Do not produce a plan that calls research-hub ... if the CLI is missing — the user can't execute it. Plans that only call codex-delegate / gemini-delegate (no research-hub CLI) are fine without it.
Output artifact: .coord/multi_ai_plan.md
The router's only output is .coord/multi_ai_plan.md at the workspace root. Every plan has YAML frontmatter and a per-task brief block.
Schema:
---
plan_id: <short-slug>
created_utc: 2026-05-09T12:34:56Z
goal: <one paragraph>
success_criteria:
- <observable check 1>
- <observable check 2>
tasks:
- id: t1
agent: codex
brief_path: .ai/codex_task_t1.md
depends_on: []
success_criteria:
- <verification command or assertion>
- id: t2
agent: gemini
brief_path: .ai/gemini_task_t2.md
depends_on: [t1]
success_criteria:
- <verification>
risks:
- <known risk>
---
A ready-to-paste template lives in references/multi_ai_plan_template.md.
The router writes the plan and writes each per-task brief at the path declared in brief_path. Leaves read the brief and execute.
Hand-off contract
The plan is the source of truth. After the router writes it:
- Each leaf is invoked with the brief path as input. Leaves do not read the plan — they read their own brief.
- Claude (or another reconciler) reads
result.json from each leaf, compares against success_criteria in the plan, and decides accept / re-run / fall back.
- Plans are append-mostly: if a re-run is needed, append a new task with a fresh id rather than mutating an existing one.
Single-LLM research-hub routing (reference only)
The research-hub auto command takes a --llm-cli flag to pick which CLI handles long mechanical work like crystal generation. This is a research-hub feature, not router logic. Use it directly without invoking this skill:
research-hub auto "TOPIC" --with-crystals --llm-cli codex
research-hub auto "TOPIC" --with-crystals --llm-cli gemini
Pick codex for token-heavy mechanical generation; pick gemini for long-context reading or CJK output. If you also need a second delegate in the same round (e.g. translate the resulting brief to zh-TW with Gemini), then this becomes a multi-AI plan and the router applies.
Check available CLIs:
python -c "from research_hub.auto import detect_llm_cli; print(detect_llm_cli())"
Guardrails
- Do not produce a plan with a single task — that is a misuse; use the leaf skill directly.

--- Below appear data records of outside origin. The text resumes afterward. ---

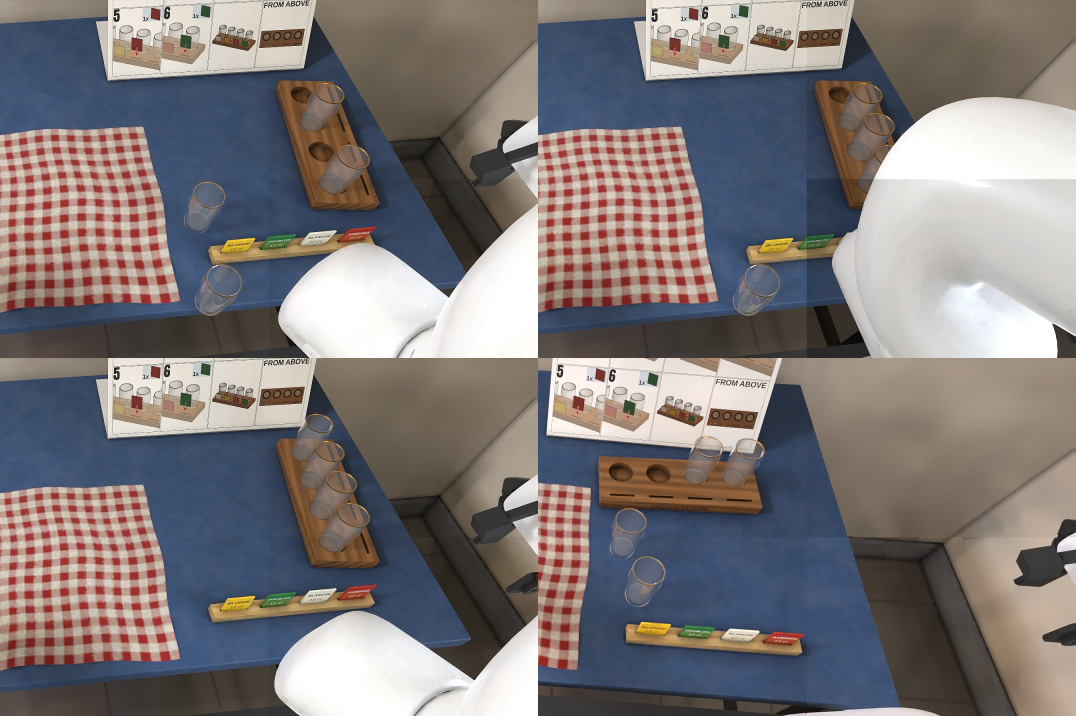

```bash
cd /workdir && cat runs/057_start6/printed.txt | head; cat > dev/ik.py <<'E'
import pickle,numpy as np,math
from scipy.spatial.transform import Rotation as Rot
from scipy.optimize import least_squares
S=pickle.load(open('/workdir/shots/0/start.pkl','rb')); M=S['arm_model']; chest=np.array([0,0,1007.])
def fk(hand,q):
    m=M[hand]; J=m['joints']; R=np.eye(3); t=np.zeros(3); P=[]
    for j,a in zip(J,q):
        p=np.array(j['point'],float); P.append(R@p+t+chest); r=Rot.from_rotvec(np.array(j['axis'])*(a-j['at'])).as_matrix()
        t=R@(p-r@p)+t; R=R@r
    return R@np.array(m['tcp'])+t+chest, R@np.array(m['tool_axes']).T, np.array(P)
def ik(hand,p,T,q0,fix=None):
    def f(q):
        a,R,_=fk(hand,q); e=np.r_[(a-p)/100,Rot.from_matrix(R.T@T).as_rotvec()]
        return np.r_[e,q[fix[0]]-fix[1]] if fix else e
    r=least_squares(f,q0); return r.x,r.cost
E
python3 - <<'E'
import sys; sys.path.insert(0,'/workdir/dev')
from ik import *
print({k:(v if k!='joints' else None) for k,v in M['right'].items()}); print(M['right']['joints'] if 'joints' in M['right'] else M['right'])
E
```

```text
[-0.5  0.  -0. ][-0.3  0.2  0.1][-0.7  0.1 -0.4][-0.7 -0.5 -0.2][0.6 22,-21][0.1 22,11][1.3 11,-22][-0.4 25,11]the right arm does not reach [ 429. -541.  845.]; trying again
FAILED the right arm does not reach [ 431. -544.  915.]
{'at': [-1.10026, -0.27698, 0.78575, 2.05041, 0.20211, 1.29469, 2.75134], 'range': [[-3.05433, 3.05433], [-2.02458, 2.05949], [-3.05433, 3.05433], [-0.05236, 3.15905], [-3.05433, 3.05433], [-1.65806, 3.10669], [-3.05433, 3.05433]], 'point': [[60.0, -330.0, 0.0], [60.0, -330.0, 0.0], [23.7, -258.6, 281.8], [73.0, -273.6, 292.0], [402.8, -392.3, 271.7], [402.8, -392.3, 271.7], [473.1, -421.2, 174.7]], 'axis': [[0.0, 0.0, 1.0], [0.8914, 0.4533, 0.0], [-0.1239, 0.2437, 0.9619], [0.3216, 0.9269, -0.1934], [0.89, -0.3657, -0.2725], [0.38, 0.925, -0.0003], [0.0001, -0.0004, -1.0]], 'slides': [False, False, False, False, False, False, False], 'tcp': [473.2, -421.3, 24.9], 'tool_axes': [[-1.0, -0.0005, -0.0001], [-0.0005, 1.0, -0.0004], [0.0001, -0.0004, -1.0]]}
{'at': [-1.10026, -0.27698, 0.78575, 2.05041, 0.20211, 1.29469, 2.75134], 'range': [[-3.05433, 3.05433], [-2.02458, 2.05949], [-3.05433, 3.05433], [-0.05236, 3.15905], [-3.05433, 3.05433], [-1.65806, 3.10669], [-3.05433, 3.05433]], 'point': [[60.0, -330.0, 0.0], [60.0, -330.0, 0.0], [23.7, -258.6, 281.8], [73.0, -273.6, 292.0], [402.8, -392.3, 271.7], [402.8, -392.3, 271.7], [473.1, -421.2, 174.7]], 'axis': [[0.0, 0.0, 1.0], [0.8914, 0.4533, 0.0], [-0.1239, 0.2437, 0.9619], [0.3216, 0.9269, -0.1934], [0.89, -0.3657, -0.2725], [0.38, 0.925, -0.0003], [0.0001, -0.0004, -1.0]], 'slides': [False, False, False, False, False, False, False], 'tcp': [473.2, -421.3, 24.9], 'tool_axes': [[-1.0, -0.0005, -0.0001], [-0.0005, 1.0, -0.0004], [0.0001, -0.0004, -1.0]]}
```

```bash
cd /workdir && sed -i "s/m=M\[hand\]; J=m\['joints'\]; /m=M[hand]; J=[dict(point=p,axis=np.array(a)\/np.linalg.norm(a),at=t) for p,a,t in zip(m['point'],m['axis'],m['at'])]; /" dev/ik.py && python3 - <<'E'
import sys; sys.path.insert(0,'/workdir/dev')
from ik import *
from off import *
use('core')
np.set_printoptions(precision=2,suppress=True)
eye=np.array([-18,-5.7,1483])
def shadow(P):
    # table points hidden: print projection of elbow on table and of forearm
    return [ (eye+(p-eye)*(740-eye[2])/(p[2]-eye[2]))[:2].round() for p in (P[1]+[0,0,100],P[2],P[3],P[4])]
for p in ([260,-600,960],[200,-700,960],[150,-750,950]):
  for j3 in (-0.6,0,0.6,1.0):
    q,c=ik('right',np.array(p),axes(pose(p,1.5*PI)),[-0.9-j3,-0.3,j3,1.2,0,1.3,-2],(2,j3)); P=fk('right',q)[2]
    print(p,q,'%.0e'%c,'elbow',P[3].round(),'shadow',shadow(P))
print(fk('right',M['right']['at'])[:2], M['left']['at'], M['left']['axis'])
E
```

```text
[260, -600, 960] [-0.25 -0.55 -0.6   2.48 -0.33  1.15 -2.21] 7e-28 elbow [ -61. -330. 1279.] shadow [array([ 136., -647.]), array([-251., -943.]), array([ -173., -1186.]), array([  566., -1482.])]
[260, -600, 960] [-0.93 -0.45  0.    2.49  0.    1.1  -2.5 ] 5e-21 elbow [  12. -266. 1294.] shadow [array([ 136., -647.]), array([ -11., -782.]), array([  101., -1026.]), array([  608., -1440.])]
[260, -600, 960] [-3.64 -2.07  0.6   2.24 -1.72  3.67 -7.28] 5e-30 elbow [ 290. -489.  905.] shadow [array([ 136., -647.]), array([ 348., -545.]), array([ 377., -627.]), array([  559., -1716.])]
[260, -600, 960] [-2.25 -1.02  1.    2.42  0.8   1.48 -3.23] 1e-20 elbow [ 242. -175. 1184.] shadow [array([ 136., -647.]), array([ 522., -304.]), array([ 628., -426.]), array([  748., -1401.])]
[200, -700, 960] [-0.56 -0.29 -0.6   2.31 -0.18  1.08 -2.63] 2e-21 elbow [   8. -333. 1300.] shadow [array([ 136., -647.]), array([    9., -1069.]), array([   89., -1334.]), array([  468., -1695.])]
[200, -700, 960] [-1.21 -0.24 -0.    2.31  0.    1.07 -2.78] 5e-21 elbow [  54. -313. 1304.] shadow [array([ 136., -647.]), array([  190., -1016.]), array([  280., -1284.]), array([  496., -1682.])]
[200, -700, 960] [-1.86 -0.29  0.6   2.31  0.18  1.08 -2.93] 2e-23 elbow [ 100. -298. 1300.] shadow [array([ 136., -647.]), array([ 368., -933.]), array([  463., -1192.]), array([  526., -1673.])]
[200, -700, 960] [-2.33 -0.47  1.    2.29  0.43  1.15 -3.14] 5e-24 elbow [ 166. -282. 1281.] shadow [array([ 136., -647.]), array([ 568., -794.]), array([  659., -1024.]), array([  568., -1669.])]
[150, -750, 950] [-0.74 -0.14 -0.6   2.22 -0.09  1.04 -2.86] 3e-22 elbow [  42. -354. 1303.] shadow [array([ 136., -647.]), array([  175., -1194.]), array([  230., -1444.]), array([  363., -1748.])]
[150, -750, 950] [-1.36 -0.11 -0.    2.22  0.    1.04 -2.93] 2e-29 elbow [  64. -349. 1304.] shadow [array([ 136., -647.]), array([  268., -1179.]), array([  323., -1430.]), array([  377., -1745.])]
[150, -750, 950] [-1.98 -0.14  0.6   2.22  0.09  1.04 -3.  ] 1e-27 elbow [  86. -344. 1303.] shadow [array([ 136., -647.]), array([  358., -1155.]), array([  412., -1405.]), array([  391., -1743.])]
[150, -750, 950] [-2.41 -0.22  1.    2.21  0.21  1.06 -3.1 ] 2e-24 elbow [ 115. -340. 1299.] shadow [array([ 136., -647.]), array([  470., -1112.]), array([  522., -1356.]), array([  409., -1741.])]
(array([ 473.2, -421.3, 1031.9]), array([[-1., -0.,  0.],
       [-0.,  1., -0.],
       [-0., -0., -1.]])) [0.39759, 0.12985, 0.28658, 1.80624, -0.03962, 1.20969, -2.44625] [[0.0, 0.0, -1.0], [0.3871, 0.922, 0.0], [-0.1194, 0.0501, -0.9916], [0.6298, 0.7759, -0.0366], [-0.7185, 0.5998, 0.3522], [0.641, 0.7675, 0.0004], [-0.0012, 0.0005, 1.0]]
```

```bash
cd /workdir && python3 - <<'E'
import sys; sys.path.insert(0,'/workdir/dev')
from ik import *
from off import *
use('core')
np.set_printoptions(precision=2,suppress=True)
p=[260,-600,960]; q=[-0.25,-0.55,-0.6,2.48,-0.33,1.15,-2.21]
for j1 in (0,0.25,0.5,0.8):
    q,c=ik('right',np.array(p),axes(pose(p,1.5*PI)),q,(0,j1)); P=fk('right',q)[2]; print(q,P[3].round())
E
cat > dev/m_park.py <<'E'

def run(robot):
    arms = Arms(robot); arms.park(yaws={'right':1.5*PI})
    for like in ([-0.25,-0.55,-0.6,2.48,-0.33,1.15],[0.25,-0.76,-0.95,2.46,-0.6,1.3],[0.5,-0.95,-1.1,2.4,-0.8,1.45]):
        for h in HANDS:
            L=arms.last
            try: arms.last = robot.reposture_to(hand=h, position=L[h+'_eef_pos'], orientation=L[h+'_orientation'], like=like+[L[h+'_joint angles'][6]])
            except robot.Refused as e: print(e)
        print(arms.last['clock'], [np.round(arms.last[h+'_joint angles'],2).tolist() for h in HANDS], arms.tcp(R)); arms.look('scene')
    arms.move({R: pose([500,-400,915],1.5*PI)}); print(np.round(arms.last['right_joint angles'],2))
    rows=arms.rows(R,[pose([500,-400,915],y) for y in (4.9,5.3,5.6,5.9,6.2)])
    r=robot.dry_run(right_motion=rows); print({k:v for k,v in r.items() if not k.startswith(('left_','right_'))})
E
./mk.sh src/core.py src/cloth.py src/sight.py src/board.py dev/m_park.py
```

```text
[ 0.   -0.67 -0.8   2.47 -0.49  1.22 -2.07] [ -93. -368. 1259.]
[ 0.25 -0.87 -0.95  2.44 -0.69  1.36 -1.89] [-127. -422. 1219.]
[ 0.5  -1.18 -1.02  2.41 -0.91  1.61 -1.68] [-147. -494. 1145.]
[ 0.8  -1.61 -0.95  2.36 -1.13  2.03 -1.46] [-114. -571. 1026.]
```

- Do not fabricate citations or metadata in either the plan or the per-task briefs.
- Do not assume Gemini is Chinese-only; route by task character (long context, CJK prose, second-opinion review), not by language alone.
- Do not overwrite
.coord/multi_ai_plan.md of a different plan_id — append a new file .coord/multi_ai_plan_<plan_id>.md if the workspace already has an active plan.
- Do not overwrite vault notes or delete clusters without explicit user approval.